Directives de la Cour

(3) La Cour assortit l'autorisation d'intervenir de directives concernant :

a) la signification de documents;

b) le rôle de l'intervenant, notamment en ce qui concerne les dépens, les droits d'appel et toute autre question relative à la procédure à suivre.



                             COUR FÉDÉRALE DU CANADA

                          SECTION DE PREMIÈRE INSTANCE

               AVOCATS ET AVOCATS INSCRITS AU DOSSIER

DOSSIER :                                            T-2288-92

INTITULÉ DE LA CAUSE :                   Charles John Gordon Benoit et autres c.
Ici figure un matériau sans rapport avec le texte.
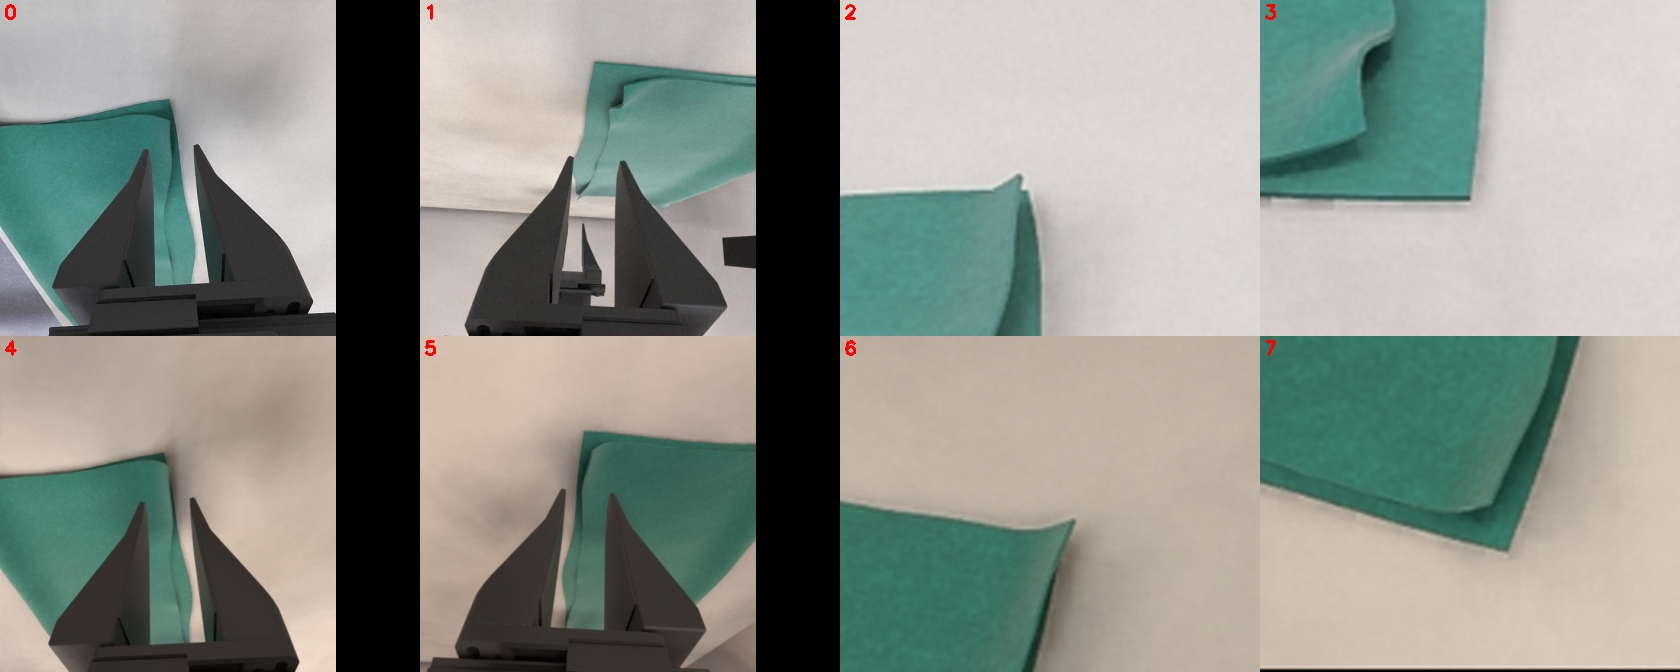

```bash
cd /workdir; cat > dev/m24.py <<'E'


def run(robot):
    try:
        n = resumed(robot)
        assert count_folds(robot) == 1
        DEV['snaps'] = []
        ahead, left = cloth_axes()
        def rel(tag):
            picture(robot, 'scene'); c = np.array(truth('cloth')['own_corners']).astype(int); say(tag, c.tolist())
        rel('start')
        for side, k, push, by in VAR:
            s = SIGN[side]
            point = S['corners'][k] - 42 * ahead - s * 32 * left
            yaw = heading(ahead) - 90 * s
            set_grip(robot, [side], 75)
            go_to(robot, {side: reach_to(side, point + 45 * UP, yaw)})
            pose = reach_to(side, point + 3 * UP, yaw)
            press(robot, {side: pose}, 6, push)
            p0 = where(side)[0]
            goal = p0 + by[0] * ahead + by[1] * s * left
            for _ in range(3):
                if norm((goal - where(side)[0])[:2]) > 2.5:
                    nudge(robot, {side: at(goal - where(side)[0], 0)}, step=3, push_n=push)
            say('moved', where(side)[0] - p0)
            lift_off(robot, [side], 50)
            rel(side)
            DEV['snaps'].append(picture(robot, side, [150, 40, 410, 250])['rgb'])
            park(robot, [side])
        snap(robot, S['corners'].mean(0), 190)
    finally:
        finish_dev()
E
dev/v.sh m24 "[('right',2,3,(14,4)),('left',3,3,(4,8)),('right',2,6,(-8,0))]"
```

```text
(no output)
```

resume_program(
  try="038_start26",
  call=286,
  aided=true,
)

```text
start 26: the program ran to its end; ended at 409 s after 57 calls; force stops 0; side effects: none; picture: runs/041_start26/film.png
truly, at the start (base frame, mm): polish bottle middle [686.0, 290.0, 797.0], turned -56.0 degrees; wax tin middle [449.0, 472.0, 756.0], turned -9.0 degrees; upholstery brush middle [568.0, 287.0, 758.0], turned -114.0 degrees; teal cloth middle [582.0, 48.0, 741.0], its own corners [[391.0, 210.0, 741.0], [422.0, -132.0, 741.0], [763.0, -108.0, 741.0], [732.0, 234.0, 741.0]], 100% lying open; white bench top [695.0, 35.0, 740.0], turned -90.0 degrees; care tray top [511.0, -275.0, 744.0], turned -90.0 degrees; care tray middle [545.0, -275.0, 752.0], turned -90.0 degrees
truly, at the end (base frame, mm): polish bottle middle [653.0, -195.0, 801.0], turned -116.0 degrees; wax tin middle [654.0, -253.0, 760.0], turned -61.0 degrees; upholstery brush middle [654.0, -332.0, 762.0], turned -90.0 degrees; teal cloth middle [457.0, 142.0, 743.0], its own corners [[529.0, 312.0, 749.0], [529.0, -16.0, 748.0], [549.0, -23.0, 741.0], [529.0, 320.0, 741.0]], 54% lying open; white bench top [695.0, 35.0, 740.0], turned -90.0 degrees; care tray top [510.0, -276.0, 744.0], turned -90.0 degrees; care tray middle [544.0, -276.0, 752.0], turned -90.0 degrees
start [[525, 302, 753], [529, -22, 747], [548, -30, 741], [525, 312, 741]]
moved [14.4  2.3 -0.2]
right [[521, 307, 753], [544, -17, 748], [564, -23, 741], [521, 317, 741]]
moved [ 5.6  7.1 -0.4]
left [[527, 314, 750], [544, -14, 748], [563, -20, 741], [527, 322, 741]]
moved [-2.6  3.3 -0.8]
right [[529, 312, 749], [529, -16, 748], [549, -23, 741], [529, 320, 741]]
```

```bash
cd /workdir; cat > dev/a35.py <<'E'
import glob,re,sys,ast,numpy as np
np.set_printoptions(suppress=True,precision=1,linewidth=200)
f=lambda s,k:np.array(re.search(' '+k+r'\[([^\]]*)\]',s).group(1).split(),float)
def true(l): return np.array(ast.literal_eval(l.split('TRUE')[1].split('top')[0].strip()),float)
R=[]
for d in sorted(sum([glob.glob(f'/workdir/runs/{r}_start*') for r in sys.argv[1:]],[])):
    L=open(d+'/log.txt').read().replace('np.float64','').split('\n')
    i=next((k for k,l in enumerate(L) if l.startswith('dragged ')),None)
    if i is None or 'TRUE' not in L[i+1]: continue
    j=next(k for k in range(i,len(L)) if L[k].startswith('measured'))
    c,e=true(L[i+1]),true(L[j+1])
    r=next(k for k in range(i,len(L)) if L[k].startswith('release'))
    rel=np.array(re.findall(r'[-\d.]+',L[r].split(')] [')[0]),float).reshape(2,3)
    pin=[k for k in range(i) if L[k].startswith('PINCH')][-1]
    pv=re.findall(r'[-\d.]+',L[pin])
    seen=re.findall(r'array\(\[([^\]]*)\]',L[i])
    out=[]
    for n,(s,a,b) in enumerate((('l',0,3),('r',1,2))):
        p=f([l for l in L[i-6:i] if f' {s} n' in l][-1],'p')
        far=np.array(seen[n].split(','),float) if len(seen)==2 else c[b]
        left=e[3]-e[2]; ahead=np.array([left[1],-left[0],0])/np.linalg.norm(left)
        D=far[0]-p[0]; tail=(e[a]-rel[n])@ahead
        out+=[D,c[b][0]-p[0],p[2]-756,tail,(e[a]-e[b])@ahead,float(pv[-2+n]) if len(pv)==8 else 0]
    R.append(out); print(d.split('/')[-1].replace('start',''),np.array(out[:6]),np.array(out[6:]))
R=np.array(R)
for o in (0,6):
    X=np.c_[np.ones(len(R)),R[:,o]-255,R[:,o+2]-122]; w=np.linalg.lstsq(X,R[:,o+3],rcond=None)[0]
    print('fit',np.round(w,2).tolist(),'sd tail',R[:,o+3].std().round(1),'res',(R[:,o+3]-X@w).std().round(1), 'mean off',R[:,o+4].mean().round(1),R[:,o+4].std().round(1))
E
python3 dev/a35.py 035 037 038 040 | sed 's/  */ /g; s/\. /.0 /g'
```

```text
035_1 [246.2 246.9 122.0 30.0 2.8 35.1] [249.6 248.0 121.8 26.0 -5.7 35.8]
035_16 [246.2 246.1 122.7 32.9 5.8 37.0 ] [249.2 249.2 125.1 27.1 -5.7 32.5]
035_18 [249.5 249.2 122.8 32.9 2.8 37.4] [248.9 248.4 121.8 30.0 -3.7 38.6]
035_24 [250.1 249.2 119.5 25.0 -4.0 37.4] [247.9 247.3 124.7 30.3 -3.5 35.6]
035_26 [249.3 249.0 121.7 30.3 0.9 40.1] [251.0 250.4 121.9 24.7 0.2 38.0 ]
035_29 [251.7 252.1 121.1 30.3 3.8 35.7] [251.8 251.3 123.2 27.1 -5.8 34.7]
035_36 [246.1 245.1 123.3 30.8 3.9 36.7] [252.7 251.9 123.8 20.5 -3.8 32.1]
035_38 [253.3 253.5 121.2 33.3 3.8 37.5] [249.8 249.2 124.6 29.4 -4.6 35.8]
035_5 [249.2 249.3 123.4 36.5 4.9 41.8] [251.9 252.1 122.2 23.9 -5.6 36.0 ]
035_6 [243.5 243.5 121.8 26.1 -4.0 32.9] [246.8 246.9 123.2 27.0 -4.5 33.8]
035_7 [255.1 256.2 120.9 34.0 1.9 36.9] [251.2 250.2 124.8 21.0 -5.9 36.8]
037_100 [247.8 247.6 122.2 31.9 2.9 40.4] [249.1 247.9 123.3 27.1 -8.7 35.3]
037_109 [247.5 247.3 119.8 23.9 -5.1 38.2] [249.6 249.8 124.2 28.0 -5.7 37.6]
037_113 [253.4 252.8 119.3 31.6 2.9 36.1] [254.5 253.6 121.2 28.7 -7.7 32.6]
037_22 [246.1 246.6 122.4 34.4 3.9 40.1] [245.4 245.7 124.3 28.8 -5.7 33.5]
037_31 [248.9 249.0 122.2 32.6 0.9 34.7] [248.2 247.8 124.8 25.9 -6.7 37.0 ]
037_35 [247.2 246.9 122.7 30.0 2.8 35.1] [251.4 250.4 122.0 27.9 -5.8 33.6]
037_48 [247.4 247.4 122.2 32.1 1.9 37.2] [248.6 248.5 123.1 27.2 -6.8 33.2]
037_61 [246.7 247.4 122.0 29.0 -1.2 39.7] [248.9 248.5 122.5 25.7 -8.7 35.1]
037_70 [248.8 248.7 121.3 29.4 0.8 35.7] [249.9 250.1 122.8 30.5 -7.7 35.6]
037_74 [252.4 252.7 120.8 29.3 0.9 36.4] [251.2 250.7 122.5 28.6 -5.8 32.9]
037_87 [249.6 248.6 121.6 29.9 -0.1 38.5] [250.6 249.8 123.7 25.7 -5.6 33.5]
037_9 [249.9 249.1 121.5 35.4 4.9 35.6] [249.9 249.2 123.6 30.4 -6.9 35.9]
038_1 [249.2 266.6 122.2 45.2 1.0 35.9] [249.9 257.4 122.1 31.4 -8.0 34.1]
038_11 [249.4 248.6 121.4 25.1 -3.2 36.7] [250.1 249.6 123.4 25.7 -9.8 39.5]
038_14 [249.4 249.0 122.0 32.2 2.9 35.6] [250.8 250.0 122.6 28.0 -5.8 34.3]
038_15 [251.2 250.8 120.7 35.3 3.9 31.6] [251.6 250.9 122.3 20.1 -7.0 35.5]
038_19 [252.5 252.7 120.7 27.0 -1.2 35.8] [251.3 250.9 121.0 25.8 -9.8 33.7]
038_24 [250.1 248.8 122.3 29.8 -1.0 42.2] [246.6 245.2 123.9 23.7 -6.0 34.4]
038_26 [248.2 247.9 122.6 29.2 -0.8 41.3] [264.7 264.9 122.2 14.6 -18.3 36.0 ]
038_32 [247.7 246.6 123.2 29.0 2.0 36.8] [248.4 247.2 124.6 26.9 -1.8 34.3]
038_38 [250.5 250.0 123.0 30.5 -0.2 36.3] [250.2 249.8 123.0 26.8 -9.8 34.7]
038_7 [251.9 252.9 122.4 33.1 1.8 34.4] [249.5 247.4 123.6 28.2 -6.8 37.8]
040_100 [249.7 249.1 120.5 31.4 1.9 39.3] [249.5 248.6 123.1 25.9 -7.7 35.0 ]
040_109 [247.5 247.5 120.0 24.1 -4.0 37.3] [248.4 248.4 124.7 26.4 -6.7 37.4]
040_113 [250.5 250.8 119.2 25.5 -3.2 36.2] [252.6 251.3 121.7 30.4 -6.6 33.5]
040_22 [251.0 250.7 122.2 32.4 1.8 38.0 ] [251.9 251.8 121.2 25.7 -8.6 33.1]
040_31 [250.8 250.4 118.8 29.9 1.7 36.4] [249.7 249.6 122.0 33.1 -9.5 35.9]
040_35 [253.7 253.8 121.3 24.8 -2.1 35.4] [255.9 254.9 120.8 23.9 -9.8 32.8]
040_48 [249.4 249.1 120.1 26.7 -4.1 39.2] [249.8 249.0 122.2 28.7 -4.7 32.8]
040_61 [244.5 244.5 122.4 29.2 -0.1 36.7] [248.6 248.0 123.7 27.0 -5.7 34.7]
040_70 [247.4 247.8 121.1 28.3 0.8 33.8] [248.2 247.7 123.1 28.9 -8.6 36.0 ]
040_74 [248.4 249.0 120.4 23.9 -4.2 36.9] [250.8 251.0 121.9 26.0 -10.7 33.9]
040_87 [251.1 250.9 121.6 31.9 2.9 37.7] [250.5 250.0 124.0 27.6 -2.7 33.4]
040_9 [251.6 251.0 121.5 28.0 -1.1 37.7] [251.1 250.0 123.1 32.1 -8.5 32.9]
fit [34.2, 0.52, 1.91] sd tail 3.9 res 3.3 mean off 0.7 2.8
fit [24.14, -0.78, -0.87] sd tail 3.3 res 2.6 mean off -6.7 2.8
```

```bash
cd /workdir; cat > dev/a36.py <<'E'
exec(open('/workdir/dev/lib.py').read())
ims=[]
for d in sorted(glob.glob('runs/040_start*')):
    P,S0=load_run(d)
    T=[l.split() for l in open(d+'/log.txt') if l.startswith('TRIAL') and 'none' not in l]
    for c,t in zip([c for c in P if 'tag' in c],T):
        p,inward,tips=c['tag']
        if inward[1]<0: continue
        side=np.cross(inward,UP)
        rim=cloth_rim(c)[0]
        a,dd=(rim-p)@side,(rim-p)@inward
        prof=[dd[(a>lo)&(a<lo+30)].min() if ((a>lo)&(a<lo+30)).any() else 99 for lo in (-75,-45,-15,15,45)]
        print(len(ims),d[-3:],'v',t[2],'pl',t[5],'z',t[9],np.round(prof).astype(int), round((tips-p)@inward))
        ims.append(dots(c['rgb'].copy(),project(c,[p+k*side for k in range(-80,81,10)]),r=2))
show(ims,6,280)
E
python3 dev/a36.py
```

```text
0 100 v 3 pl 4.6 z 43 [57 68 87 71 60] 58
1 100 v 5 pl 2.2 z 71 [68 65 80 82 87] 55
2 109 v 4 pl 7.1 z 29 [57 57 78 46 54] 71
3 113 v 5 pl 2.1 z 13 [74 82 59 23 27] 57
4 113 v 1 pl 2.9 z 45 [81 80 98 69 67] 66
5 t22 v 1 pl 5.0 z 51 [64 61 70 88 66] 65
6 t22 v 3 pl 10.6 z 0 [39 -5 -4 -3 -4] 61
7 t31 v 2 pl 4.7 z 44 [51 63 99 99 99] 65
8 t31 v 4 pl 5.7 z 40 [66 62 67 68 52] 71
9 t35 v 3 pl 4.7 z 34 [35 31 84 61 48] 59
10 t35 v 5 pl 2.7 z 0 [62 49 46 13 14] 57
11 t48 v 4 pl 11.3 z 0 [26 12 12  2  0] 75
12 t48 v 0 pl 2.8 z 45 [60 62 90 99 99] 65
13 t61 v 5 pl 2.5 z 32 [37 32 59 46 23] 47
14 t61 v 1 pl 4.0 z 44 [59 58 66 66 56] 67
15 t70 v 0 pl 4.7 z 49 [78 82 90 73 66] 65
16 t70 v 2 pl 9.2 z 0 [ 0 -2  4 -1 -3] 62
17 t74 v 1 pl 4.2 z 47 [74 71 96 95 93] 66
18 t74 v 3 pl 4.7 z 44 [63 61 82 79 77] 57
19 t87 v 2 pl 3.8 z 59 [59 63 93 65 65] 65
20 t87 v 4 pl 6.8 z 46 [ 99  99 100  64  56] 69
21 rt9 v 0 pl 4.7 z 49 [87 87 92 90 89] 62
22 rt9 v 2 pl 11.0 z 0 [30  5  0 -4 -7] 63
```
Sa Majesté la Reine du chef du Canada

LIEU DE L'AUDIENCE :                       Edmonton (Alberta)

DATE DE L'AUDIENCE :                      le 6 juillet 2000

MOTIFS DE L'ORDONNANCE ET ORDONNANCE PRONONCÉS PAR LE JUGE CAMPBELL

EN DATE DU :                           7 juillet 2000

ONT COMPARU :

Karin Buss

Elizabeth Johnson                                    POUR LES DEMANDEURS                                

Bonnie Moon                                          POUR LA DÉFENDERESSE

Aldo Argento

Morey Sair                                             POUR LE PROCUREUR GÉNÉRAL DE L'ALBERTA

Norman D. Mullins, c.r.               POUR LA FÉDÉRATION DES CONTRIBUABLES CANADIENS

AVOCATS INSCRITS AU DOSSIER :

Ackroyd, Piasta Roth & Day                    POUR LES DEMANDEURS

Morris Rosenberg

Sous-procureur général du Canada            POUR LA DÉFENDERESSE

Parlee McLaws                                       POUR LE PROCUREUR GÉNÉRAL DE L'ALBERTA

Norman D. Mullins, c.r.               POUR LA FÉDÉRATION DES CONTRIBUABLES CANADIENS



     [1] Cette disposition, ainsi que les règles 104 et 109 des Règles de la Cour fédérale (1998) sont reproduites dans l'appendice des présents motifs.

     [2] Affidavit de Mitchell Gray, paragraphe 4.

     [3] Ibid., paragraphe 5.

     [4] Voir La British Columbia Native Womens' Society c. Canada, [1998] A.C.F. no 108, au paragraphe 6.

     [5] Ibid., paragraphe 9.

     [6] Avis de requête de la requérante, p. 4.